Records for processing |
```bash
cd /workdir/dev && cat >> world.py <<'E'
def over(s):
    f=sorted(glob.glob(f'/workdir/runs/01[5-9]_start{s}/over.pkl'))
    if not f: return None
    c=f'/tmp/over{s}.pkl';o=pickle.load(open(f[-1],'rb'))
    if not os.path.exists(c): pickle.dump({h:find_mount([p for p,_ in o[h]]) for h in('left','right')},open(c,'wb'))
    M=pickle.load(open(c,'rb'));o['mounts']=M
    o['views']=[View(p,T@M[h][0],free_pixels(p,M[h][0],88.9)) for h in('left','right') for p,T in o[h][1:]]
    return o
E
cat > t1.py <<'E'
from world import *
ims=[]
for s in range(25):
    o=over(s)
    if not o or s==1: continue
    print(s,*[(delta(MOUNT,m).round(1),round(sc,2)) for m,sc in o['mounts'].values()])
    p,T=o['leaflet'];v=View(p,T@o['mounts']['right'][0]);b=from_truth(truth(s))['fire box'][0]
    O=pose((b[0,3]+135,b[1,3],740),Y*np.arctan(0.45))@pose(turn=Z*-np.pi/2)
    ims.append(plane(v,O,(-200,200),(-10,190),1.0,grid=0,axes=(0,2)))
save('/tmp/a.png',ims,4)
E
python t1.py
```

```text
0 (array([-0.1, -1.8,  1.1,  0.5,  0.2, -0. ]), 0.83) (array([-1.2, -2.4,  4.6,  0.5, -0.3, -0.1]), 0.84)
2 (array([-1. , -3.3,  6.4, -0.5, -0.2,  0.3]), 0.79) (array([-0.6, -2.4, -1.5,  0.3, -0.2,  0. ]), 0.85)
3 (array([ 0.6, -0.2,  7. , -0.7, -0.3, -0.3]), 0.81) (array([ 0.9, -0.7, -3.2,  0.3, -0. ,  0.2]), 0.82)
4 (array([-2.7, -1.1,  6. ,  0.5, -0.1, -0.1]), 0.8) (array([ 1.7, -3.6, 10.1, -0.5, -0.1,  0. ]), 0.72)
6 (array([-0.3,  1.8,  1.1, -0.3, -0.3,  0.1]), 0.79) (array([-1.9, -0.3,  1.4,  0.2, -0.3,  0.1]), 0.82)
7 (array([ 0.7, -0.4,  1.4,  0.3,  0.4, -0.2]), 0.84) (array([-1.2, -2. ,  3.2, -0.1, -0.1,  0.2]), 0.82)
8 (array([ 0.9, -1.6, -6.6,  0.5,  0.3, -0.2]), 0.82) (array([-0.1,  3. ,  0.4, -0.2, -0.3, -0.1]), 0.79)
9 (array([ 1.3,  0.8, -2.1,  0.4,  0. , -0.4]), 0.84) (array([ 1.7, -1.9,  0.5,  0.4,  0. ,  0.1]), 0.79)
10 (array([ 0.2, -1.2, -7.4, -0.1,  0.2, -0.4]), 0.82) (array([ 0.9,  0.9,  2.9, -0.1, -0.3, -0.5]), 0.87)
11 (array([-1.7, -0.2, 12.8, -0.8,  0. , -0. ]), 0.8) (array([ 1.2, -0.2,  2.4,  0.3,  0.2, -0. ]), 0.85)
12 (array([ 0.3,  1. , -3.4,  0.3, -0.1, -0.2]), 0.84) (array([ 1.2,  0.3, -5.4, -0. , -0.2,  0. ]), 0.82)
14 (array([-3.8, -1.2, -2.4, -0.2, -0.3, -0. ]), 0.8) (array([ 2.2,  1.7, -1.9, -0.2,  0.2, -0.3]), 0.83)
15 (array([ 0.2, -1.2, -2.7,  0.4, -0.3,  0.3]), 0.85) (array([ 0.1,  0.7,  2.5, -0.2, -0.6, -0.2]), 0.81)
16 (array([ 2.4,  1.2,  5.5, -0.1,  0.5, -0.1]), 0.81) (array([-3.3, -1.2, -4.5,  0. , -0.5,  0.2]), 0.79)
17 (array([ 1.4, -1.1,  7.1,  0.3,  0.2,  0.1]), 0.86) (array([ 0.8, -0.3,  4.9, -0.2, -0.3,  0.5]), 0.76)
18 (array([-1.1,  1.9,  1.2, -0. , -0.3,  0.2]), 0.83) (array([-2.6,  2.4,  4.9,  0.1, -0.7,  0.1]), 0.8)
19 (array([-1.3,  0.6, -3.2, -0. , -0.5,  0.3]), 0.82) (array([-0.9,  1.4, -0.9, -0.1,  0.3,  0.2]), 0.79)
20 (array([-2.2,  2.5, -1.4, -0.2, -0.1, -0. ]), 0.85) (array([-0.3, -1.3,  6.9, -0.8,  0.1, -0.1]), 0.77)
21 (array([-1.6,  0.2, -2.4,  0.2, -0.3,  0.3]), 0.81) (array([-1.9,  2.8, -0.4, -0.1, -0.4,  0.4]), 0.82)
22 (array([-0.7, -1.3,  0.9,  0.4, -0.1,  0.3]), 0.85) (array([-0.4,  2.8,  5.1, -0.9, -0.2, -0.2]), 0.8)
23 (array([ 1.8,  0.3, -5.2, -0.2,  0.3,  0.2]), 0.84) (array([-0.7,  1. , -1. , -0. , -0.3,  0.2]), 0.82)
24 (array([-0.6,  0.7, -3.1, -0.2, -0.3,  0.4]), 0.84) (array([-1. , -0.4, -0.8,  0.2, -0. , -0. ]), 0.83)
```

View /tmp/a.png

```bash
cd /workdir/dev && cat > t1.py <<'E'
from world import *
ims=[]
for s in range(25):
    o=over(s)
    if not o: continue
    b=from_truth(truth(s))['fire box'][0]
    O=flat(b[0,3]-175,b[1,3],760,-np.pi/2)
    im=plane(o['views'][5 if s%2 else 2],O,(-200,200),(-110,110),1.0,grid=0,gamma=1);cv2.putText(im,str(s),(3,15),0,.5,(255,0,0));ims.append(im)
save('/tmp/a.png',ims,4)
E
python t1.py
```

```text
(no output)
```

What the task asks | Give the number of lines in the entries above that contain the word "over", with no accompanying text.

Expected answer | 5